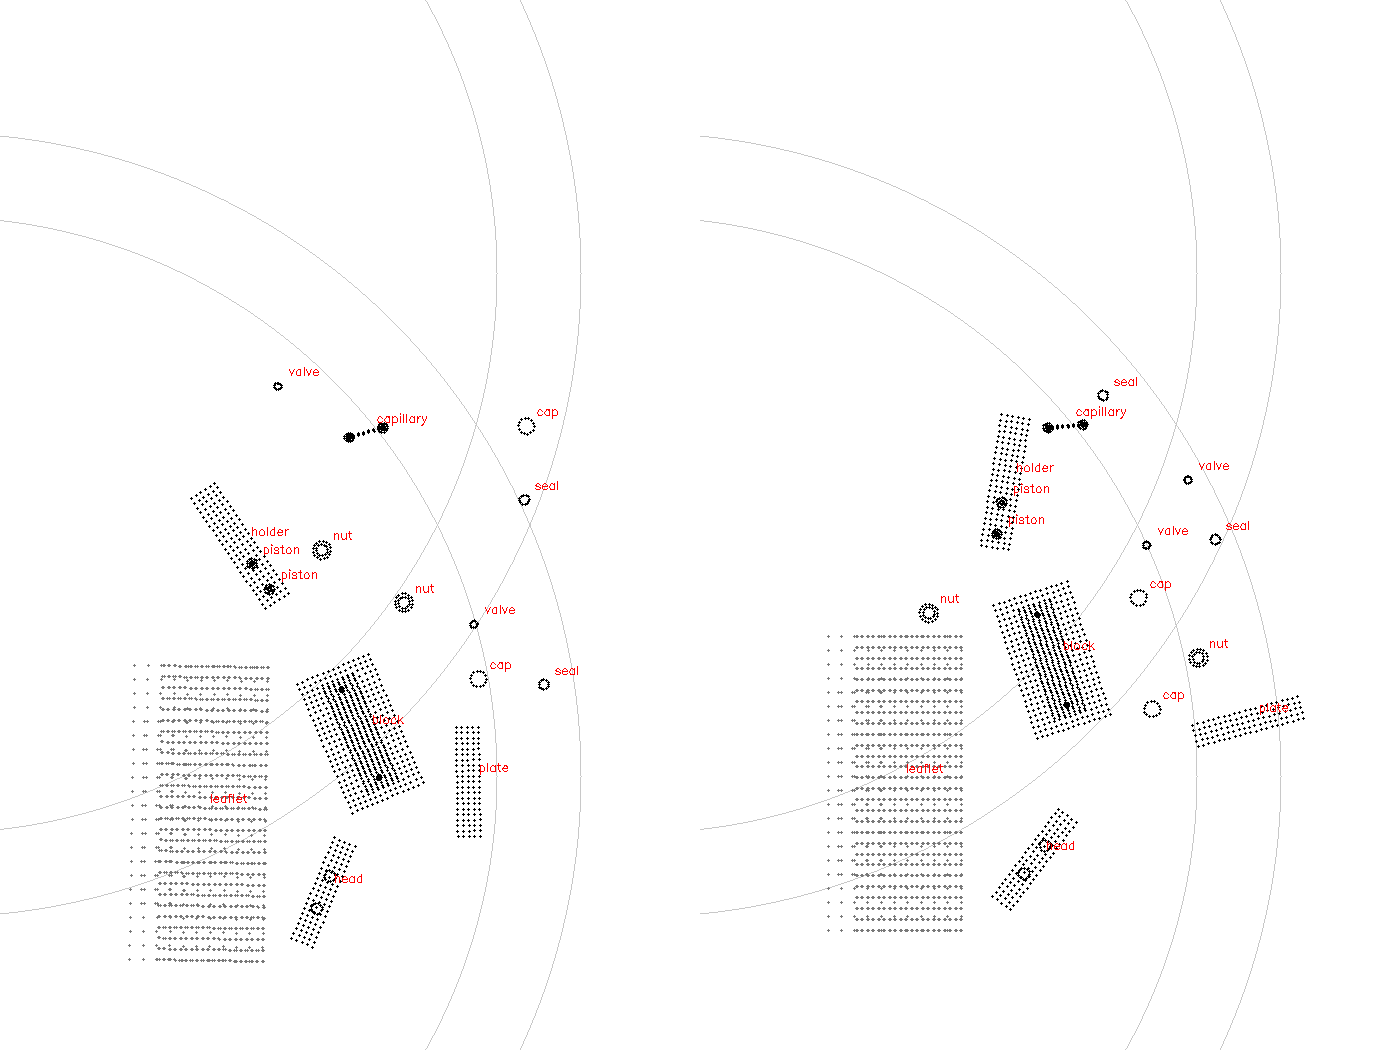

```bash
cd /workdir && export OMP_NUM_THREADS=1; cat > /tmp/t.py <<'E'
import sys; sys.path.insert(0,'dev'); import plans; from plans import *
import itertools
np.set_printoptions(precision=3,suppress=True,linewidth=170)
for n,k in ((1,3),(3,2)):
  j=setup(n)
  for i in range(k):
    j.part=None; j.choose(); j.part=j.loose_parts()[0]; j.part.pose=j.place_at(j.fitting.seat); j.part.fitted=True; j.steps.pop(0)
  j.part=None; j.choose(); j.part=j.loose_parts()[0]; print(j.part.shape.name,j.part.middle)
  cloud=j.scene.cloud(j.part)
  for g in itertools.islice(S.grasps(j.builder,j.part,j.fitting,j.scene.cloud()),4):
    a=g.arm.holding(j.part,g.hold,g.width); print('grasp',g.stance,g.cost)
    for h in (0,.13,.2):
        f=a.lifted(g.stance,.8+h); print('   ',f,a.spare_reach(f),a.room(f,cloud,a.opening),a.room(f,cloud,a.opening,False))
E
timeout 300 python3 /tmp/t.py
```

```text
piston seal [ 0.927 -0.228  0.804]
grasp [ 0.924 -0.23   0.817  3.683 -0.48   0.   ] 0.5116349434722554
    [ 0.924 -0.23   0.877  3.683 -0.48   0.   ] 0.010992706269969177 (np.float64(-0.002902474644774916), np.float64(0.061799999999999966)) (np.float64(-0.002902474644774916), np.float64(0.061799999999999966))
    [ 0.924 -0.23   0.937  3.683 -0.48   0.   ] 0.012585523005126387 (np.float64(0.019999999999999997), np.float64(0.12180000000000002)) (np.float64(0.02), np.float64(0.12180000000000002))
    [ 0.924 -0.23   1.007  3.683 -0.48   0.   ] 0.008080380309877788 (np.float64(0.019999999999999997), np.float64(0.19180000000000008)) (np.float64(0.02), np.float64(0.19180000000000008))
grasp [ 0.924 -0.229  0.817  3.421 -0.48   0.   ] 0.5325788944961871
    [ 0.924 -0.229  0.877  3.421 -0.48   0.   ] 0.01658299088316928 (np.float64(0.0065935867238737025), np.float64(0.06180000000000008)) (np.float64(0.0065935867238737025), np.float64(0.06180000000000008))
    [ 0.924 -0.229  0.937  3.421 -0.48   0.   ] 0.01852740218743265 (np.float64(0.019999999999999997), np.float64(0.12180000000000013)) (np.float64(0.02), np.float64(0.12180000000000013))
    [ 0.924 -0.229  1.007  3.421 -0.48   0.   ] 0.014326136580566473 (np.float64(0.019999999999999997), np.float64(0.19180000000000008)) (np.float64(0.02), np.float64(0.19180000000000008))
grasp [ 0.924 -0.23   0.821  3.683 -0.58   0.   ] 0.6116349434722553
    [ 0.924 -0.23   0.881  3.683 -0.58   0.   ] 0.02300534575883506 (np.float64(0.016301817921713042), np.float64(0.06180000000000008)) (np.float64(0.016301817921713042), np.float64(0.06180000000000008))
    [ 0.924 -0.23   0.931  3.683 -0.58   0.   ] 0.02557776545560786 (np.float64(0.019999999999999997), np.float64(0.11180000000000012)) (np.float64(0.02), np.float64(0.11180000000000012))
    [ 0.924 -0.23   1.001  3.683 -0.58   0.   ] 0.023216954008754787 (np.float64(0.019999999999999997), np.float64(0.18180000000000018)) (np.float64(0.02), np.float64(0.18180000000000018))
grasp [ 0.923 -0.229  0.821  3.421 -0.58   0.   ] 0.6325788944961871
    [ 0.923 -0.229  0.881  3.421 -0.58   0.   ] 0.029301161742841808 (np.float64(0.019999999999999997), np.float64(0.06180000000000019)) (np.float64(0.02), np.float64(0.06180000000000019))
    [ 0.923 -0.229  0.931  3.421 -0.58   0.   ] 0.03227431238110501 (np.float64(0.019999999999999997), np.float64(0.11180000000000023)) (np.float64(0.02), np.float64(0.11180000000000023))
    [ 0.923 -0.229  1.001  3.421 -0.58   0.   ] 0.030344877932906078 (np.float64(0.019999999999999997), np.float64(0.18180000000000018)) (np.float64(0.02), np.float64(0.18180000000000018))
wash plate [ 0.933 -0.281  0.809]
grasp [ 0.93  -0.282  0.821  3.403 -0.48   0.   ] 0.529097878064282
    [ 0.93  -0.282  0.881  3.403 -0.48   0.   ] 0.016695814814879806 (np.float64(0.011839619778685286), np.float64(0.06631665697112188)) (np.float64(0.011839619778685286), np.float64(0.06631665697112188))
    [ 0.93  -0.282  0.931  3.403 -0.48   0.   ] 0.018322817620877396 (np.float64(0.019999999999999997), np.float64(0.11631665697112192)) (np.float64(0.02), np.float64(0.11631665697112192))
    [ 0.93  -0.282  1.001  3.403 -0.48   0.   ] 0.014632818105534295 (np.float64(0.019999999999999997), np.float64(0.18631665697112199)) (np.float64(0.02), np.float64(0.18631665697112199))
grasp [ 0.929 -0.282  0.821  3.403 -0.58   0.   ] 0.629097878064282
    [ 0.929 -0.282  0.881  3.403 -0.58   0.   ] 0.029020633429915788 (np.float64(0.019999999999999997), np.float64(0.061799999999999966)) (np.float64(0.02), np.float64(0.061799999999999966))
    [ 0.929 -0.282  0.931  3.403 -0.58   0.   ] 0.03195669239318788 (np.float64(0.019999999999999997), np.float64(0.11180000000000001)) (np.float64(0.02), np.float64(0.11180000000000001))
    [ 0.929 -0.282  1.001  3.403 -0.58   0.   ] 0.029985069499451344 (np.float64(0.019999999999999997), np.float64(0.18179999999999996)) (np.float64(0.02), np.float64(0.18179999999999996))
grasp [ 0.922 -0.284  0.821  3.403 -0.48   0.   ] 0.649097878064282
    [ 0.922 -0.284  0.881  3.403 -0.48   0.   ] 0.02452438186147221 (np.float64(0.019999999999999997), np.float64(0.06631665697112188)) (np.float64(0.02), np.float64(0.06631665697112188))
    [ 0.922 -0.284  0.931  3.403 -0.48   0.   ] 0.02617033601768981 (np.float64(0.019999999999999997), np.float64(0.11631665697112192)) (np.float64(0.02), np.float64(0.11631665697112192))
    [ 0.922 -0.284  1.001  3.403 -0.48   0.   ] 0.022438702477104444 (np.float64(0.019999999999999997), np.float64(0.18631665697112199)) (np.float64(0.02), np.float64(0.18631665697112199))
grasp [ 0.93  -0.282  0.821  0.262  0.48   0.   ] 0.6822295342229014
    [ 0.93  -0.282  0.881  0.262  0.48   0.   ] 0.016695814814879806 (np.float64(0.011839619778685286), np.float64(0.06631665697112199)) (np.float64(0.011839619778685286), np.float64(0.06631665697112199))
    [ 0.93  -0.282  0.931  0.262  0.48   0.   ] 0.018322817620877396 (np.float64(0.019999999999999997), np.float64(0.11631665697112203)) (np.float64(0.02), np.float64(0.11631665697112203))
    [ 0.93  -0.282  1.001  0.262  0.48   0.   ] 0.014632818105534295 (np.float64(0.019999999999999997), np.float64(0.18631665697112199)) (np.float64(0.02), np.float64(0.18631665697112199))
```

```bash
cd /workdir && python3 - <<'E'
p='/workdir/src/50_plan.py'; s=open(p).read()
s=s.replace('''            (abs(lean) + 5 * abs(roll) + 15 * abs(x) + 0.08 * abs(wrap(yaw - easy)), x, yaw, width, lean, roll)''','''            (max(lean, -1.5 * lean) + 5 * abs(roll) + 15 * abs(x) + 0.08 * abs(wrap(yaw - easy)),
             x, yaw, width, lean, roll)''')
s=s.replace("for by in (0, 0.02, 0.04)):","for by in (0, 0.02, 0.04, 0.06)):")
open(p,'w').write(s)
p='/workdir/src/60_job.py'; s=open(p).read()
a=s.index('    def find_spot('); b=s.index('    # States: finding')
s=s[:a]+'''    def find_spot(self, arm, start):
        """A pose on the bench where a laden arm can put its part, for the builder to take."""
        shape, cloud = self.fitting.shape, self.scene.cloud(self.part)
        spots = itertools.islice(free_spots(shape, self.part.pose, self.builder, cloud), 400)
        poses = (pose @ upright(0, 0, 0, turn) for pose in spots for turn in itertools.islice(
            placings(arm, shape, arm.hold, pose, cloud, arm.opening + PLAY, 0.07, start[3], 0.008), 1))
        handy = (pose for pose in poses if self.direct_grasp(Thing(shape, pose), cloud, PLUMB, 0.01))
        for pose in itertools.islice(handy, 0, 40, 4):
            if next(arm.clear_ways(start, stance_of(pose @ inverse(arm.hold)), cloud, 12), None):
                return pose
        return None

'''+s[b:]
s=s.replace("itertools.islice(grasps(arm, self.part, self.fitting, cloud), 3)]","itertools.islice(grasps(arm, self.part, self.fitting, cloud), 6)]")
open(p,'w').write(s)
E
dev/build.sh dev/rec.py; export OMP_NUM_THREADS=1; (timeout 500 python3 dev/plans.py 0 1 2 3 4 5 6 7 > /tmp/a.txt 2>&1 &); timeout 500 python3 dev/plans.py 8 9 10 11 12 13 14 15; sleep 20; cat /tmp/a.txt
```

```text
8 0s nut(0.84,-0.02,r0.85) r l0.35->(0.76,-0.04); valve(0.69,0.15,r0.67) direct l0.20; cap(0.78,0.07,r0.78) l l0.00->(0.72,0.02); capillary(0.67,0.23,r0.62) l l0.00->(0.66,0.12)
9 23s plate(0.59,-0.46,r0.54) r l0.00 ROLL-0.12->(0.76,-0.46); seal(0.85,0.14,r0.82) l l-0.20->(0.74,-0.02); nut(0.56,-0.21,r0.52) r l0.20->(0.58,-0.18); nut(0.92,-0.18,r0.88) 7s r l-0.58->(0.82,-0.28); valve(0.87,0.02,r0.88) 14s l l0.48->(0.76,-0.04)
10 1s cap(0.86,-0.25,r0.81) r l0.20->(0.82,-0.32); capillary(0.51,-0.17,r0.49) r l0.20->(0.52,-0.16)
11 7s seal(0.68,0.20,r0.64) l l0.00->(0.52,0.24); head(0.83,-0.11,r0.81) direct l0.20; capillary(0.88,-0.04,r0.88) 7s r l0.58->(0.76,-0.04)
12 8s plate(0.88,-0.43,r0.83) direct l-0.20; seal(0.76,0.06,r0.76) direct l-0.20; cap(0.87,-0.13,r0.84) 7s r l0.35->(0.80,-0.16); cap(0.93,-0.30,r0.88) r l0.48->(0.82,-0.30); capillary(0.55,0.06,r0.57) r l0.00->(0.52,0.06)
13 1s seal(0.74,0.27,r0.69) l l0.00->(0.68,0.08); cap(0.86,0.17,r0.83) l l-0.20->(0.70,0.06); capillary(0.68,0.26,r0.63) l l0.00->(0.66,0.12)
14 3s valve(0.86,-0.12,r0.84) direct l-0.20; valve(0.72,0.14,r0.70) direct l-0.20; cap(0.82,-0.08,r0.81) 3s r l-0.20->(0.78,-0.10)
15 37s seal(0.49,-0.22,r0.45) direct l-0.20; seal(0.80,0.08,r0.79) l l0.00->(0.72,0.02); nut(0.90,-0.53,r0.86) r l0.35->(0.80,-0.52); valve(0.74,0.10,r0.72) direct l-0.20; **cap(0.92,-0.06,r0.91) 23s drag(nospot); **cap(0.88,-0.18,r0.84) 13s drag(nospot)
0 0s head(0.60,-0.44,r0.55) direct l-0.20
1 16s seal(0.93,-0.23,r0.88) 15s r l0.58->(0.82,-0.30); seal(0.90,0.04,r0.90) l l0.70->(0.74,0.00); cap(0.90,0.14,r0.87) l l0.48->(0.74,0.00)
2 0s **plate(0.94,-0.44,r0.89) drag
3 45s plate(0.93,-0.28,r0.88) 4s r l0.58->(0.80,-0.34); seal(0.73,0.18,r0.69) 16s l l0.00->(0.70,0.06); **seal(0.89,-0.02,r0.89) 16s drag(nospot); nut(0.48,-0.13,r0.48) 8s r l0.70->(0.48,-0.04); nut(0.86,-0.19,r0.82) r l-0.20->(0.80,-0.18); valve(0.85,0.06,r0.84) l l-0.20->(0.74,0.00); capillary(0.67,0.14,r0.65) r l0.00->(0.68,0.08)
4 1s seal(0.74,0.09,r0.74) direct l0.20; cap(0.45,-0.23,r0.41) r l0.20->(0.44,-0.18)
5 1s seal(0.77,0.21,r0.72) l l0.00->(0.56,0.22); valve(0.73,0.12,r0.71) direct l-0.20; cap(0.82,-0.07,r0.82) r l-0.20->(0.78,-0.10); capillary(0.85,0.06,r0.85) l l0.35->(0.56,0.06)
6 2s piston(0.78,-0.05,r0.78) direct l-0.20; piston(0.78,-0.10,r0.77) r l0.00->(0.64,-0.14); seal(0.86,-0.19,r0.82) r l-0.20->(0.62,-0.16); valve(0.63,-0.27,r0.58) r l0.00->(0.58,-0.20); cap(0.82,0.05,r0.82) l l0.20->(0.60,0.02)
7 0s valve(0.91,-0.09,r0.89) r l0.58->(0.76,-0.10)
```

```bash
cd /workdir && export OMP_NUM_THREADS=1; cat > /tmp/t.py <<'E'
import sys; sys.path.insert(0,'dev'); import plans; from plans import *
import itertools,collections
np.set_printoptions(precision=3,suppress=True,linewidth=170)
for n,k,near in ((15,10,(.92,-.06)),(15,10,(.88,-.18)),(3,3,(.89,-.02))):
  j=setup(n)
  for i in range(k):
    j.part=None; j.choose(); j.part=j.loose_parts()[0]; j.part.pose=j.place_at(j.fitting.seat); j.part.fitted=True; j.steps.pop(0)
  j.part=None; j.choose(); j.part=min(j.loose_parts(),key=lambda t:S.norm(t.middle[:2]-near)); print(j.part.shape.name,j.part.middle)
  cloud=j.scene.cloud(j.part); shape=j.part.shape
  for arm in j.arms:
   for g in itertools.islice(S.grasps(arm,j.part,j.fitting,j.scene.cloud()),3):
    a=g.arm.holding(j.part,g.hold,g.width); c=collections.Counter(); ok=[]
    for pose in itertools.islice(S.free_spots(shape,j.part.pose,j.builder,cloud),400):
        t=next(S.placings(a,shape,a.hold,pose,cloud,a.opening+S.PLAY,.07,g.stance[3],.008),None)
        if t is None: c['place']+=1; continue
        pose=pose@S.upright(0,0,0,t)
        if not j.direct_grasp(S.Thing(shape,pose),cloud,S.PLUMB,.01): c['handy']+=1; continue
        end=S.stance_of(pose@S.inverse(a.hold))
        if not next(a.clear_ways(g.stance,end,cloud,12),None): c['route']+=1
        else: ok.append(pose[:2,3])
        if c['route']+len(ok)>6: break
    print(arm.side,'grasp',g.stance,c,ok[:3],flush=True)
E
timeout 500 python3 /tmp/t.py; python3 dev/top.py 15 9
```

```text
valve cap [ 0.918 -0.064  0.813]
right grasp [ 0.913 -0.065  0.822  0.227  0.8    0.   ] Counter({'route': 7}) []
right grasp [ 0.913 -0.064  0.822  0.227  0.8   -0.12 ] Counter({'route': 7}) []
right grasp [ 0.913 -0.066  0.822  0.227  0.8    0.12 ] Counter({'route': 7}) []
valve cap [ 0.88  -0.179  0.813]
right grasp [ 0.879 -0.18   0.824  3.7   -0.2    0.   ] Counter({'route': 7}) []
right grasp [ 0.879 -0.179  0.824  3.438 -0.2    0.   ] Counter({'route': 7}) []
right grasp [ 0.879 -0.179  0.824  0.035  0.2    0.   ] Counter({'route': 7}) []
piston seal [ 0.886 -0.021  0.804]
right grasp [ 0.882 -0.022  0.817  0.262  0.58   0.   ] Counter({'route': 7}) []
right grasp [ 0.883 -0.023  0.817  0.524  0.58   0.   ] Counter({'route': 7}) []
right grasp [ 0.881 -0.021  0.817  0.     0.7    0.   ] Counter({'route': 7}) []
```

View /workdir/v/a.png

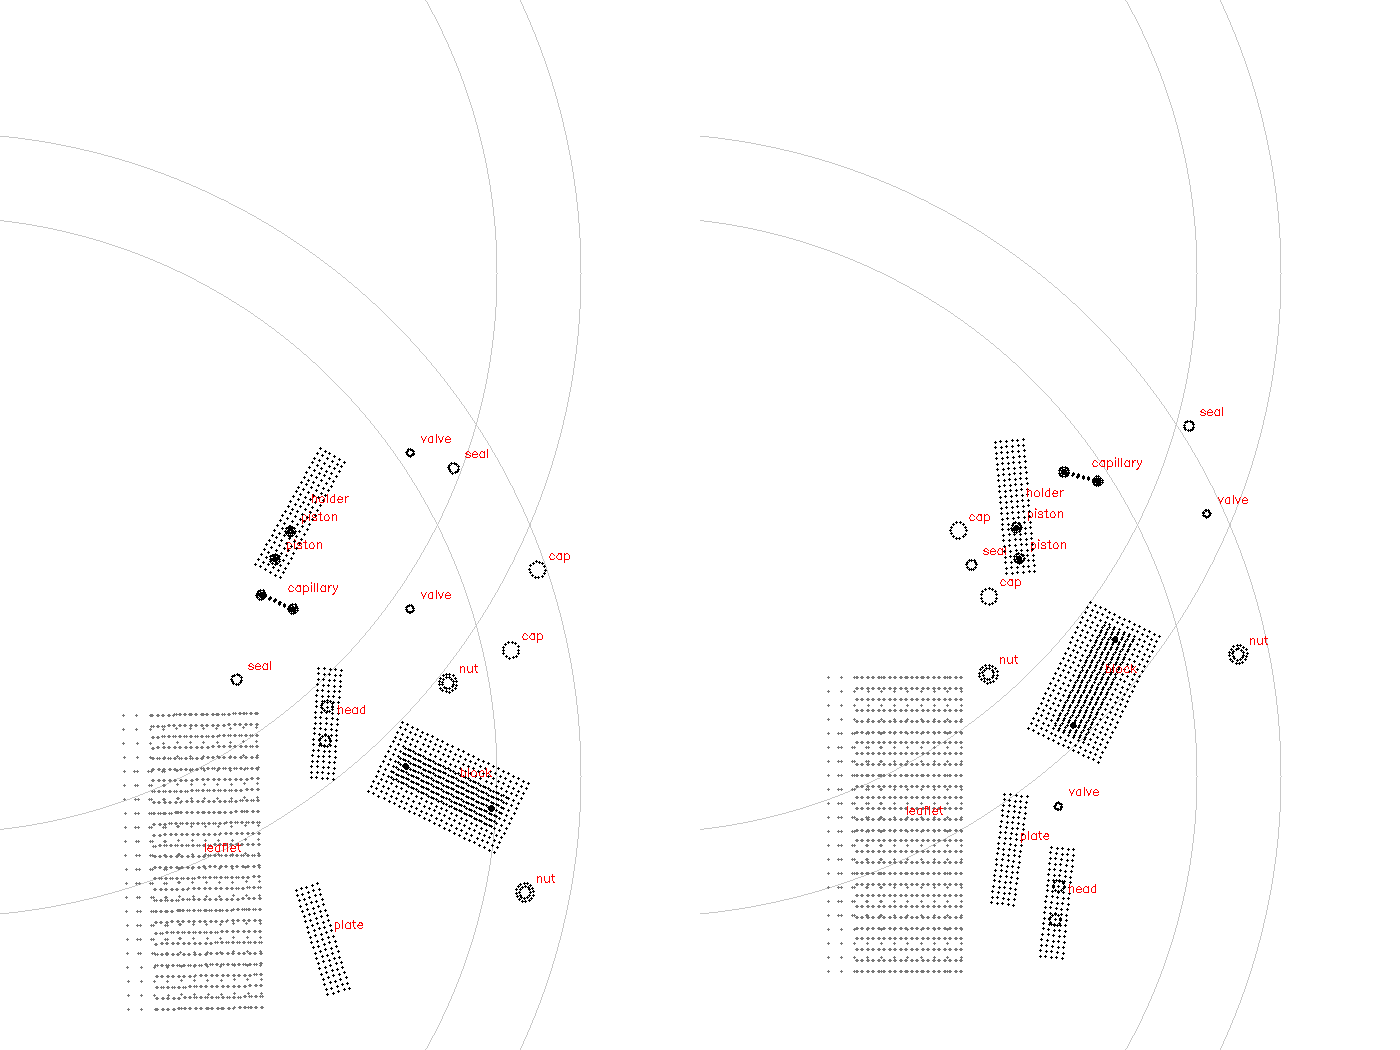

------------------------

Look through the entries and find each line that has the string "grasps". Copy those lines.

  for g in itertools.islice(S.grasps(j.builder,j.part,j.fitting,j.scene.cloud()),4):
s=s.replace("itertools.islice(grasps(arm, self.part, self.fitting, cloud), 3)]","itertools.islice(grasps(arm, self.part, self.fitting, cloud), 6)]")
   for g in itertools.islice(S.grasps(arm,j.part,j.fitting,j.scene.cloud()),3):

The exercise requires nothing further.